Убеждение бывшего агента полиции окрепло после того, как она увидела черные бутоны в зимнем саду. Заботливый уход за этими цветами, а еще красноречивый жест преступника, который в каждую годовщину исчезновения девушки оставляет розу на ее пустой могиле, свидетельствует о болезненной привязанности, со временем обернувшейся ненавистью, разъедающей душу.
Бериш тоже начал склоняться к тому, что такая версия более чем основательна.
– Вот почему убийце все равно, кого душить, студенток или проституток: Леа – его образец, главное, чтобы каждая была на нее похожа.
– Нужно выяснить, почему это для него так важно.
– Согласен.
– Думаю, убийца во власти наваждения, от которого не в силах избавиться.
– Теперь, когда мы знаем, что эти двое были знакомы, может, стоит поискать в университетских кругах? – предложил Бериш.
К этому предположению Мила отнеслась скептически:
– Ты слышал, что говорила ее мать? Леа только что поступила в университет, была в том мире новенькой: ей бы не удалось, она бы попросту не успела стать предметом чьих-то извращенных фантазий.

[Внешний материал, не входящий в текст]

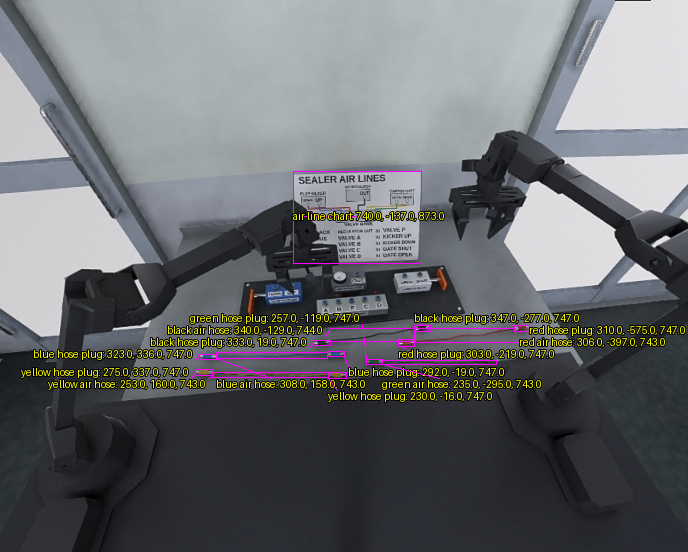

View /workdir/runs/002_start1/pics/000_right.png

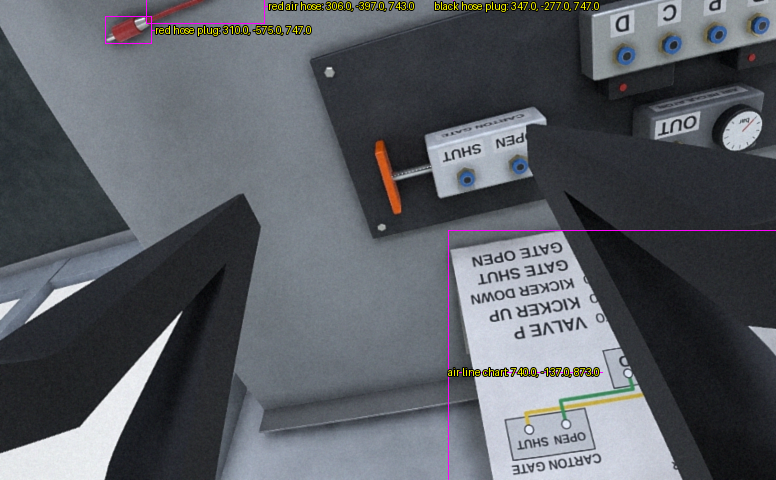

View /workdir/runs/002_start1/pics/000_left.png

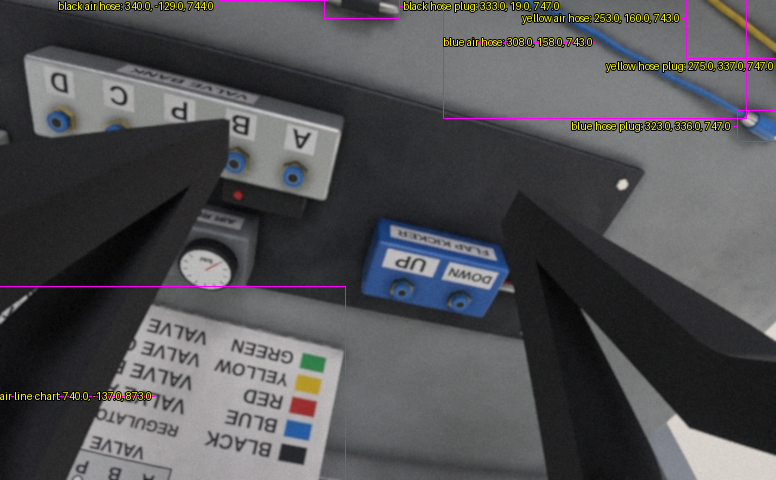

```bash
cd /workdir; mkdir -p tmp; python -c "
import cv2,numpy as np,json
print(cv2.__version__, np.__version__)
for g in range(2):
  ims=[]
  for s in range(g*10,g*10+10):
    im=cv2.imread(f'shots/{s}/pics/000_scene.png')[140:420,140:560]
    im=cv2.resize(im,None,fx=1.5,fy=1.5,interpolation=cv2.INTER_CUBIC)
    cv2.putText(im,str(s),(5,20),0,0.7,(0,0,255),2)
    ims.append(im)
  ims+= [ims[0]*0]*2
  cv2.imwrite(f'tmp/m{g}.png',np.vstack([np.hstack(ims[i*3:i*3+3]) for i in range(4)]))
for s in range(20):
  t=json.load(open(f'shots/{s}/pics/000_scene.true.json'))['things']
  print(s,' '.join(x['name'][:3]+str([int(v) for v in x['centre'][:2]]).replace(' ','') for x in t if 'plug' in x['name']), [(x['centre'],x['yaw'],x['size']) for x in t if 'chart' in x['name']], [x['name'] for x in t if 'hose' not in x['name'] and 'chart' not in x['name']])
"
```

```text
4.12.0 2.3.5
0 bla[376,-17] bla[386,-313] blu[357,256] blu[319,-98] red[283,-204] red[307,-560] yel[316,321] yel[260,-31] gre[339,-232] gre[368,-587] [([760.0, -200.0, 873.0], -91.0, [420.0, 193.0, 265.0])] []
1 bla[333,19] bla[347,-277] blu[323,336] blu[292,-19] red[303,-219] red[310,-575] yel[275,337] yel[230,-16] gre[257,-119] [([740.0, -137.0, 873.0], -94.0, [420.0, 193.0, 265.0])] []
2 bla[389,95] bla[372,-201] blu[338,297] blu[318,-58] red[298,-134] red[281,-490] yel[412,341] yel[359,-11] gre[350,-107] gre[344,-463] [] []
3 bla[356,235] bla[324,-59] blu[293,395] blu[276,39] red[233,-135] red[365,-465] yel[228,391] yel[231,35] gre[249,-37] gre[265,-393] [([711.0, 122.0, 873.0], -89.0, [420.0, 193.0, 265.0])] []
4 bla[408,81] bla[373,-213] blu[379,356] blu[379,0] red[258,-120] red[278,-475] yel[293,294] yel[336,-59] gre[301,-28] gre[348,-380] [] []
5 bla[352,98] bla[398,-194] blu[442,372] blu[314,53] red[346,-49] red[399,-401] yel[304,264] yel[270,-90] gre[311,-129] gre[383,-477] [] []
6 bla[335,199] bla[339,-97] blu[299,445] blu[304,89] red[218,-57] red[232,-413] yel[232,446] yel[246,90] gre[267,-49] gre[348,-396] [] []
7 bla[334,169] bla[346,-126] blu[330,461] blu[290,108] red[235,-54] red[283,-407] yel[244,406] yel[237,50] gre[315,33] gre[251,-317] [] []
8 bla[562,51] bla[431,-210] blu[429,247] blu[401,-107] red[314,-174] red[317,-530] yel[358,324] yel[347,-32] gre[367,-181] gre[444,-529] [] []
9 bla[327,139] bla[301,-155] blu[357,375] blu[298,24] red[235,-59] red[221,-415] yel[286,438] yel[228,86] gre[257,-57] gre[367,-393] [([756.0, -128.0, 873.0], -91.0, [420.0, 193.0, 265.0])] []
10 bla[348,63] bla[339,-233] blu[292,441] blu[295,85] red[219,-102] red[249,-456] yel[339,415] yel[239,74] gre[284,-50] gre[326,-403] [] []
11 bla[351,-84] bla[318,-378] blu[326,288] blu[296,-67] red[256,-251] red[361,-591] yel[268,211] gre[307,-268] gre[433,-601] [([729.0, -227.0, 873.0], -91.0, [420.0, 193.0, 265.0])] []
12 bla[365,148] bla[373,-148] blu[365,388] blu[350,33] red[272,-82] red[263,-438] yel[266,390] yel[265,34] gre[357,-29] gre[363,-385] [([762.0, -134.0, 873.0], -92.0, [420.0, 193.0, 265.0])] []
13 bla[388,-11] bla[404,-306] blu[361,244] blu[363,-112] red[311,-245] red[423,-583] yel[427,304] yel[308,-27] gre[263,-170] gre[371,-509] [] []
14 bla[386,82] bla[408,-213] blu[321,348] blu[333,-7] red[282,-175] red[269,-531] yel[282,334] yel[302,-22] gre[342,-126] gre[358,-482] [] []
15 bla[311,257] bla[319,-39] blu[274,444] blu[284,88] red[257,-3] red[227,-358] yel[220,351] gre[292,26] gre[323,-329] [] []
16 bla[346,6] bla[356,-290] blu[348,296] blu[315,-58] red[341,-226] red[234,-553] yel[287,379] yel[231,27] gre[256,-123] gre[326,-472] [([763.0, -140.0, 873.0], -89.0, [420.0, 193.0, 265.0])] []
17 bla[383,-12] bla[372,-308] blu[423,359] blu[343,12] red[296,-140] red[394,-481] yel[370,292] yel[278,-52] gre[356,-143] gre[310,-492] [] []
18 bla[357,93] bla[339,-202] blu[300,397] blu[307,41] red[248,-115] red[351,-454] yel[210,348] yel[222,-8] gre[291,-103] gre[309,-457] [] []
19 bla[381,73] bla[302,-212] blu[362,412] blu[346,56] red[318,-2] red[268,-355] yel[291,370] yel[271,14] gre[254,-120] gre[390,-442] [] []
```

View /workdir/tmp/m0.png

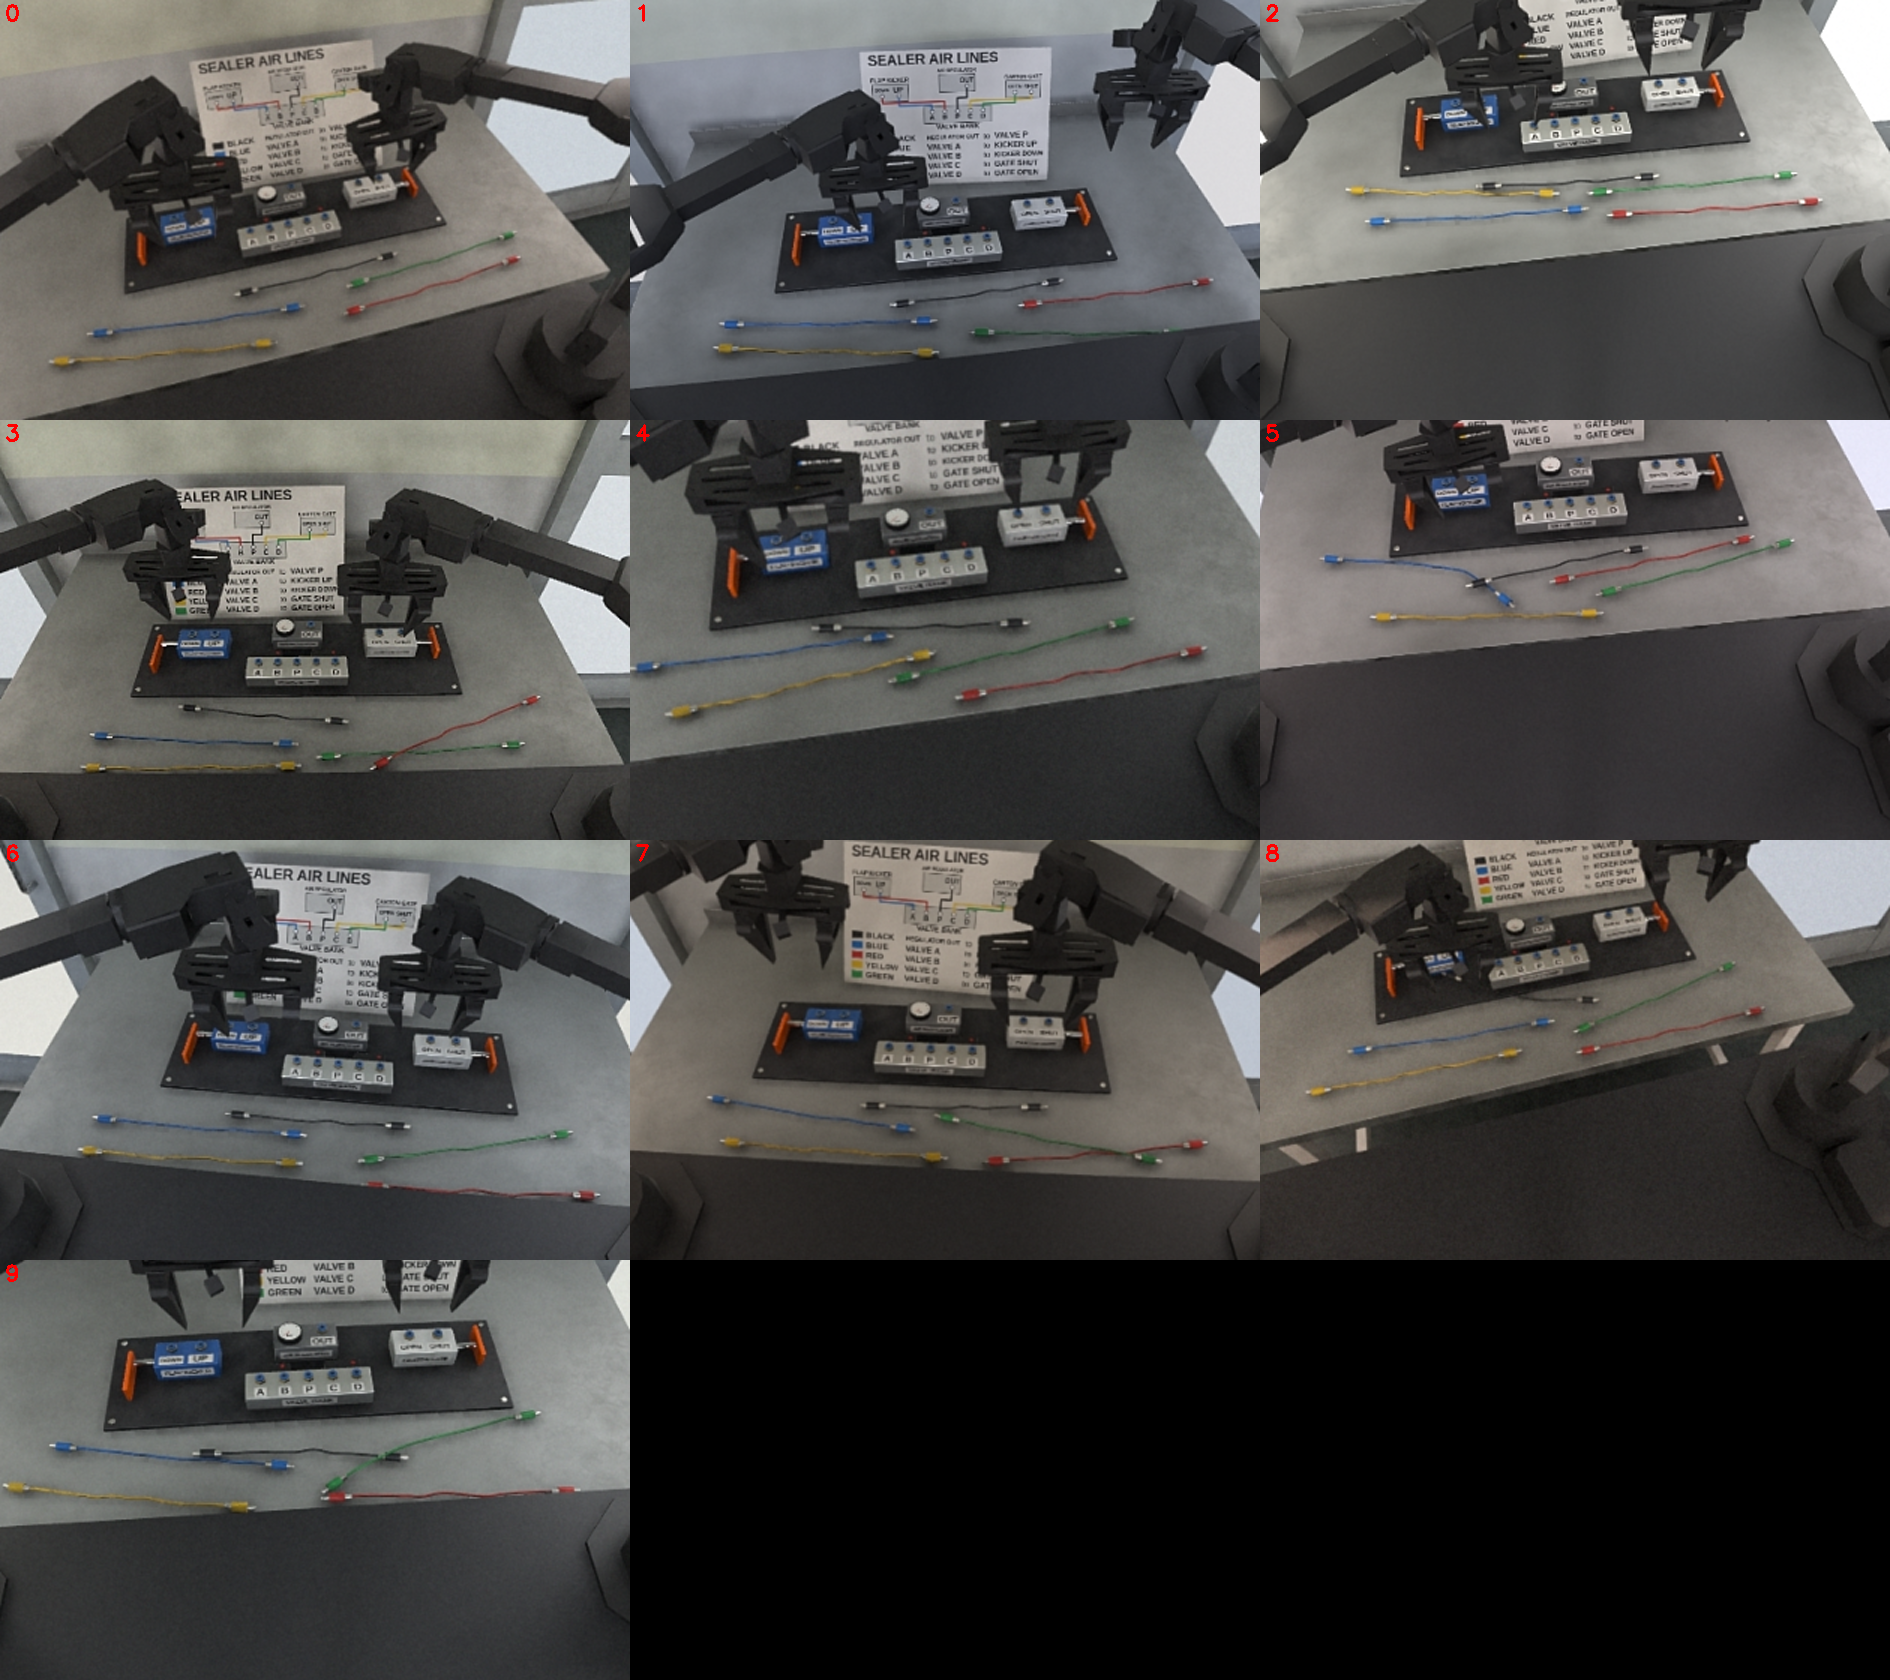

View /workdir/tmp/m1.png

Мила хорошо знала, что наваждение, одержимость, обсессия не возникает при случайном знакомстве, чтобы укорениться, ей нужны годы. Годы взглядов украдкой, жестов, оставшихся непонятыми. Часто жертва не подозревает, что ей адресованы особые знаки внимания. И когда наконец одержимый поклонник набирается смелости и обнаруживает себя, она не понимает, каковы его истинные намерения. И тогда каждая ее реакция, самая незначительная, воспринимается как отказ. Разочарование становится невыносимым, и отвергнутый воздыхатель видит в былом идеале врага, которого следует уничтожить.